MASERU – After losing more than M800 million in revenue when it closed shop in April last year in order to undergo care and maintenance, Liqhobong Diamond Mine this week resumed operations. The mine is therefore hopeful for a speedy recovery while at the same time adhering to the Covid-19 safety protocols. The pace of recovery will also depend on the flexibility of the global diamond markets which have been affected by the Covid-19 pandemic.
The diamond industry, according to Antwerp World Diamond Centre (AWDC), suffered tremendously at the height of the pandemic. Across the value chain, revenue decreased by 15 percent to 33 percent in 2019 while operating margins followed with a decline of 1 percentage point to 22 percentage points, among others. Prices for rough and polished diamonds, AWDC says, continue to feel pressure, with prices falling by 11 percent and three percent. Full recovery and a return to a historic growth trajectory are not expected until 2022 to 2024.

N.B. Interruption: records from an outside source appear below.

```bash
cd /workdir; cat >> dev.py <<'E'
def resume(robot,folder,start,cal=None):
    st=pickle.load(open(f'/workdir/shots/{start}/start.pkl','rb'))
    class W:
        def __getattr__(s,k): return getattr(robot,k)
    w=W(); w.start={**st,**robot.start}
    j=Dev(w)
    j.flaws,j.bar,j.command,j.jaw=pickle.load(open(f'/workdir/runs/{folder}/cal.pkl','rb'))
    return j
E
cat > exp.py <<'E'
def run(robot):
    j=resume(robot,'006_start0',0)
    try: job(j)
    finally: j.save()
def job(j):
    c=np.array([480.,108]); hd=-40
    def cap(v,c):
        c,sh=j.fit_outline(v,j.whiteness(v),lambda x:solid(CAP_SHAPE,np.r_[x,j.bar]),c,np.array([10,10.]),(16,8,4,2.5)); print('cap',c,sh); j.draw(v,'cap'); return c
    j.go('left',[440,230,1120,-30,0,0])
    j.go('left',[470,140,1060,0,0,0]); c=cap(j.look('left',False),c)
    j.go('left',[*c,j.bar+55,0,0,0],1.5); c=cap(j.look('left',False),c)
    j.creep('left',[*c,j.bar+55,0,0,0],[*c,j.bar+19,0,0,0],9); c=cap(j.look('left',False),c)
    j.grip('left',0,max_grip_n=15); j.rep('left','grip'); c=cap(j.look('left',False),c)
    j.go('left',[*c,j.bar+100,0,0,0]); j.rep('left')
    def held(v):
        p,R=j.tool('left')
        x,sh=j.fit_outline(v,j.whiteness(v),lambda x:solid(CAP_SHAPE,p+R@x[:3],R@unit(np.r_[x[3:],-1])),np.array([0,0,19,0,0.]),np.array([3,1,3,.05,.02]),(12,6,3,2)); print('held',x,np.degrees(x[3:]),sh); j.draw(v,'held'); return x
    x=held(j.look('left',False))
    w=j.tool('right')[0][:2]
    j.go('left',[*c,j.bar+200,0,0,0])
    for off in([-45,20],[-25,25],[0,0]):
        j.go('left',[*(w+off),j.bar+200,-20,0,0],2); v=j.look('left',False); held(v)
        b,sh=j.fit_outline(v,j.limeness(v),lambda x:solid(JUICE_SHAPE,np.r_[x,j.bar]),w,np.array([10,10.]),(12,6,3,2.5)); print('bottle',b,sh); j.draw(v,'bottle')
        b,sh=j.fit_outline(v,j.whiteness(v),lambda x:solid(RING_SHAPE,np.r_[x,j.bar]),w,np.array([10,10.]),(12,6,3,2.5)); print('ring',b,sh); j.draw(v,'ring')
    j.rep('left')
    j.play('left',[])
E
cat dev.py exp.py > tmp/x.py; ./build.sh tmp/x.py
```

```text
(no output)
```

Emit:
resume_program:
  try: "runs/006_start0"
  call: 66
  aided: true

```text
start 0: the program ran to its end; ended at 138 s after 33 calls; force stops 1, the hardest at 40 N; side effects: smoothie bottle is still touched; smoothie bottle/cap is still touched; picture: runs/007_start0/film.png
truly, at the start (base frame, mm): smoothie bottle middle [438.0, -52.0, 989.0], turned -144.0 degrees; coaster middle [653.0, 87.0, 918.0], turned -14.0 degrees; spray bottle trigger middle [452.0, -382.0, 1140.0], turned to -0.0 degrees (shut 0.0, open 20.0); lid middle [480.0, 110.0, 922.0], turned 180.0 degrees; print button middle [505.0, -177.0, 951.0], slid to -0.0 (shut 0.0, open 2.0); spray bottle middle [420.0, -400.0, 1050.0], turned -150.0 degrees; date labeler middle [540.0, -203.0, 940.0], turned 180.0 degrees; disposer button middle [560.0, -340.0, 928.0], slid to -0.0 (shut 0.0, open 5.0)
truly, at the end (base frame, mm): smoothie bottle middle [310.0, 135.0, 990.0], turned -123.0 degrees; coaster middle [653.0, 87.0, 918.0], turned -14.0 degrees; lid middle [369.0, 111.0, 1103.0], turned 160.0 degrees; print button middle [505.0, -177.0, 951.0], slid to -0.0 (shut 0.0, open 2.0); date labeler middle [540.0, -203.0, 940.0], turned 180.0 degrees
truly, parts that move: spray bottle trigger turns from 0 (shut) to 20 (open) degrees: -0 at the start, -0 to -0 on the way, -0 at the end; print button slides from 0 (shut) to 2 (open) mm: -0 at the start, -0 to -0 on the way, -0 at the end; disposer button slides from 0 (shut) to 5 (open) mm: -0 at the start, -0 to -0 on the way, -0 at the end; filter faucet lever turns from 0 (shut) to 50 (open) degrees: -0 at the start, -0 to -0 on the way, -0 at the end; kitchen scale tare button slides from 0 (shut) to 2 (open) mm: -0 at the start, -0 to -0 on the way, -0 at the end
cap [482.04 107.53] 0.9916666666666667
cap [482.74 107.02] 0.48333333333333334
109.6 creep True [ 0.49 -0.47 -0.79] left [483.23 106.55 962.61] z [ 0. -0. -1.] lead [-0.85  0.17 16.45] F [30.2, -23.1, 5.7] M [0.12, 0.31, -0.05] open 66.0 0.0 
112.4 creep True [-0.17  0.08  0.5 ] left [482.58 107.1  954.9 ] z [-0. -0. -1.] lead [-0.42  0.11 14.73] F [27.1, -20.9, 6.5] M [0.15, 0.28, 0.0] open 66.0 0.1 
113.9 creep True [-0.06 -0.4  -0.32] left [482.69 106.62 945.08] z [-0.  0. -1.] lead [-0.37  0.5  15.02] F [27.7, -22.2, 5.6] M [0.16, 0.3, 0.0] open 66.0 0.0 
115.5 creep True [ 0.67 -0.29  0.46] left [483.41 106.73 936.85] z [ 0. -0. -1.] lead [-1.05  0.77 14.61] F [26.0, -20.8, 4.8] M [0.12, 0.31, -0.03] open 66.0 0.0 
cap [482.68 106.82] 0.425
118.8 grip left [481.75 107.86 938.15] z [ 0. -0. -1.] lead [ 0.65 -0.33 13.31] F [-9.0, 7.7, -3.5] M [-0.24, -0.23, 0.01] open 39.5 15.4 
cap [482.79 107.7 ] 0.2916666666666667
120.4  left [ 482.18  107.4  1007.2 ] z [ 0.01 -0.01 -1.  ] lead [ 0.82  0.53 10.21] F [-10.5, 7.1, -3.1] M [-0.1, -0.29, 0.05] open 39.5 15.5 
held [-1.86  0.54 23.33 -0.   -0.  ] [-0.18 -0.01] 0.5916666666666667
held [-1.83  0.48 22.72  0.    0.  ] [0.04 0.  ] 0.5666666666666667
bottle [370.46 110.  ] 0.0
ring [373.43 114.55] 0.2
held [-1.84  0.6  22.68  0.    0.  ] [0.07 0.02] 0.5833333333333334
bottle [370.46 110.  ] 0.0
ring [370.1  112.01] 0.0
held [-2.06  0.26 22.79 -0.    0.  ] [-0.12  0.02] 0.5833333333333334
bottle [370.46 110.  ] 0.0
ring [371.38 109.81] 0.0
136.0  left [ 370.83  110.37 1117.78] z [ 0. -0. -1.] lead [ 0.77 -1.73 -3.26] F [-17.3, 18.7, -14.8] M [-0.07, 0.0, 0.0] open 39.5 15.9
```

Three factors: epidemiology, government policy response and consumer response; will impact the pace and shape of the recovery, according to AWDC. These statistics paint a clear picture that Liqhobong Mine will have to put in even more effort in order to recover and be at par with its competitors. The Ministry of Mining announced on Monday this week that when the mine resumes operations this week, priority should be given to former employees who were laid off during the suspension of operations last year.
“A lot of people lost their jobs when the mine suspended operations last year but we have suggested to the mine that priority should be given to the employees who were forced to go home at that time. Special attention should be given to those who were doing exceptionally well in their respective jobs before closure,” Minister of Mining Serialong Qoo said on Monday during a media briefing.
He said the mine has lost huge amounts of revenue since closing, particularly considering that these companies are here to make money. “So if they are forced to close shop due to things such as Covid-19, then it means they are falling behind in terms of the highly needed revenue,” Qoo added. Liqhobong is largely owned by Firestone Diamonds with 75 percent shareholding while the government of Lesotho holds the remaining 25 percent.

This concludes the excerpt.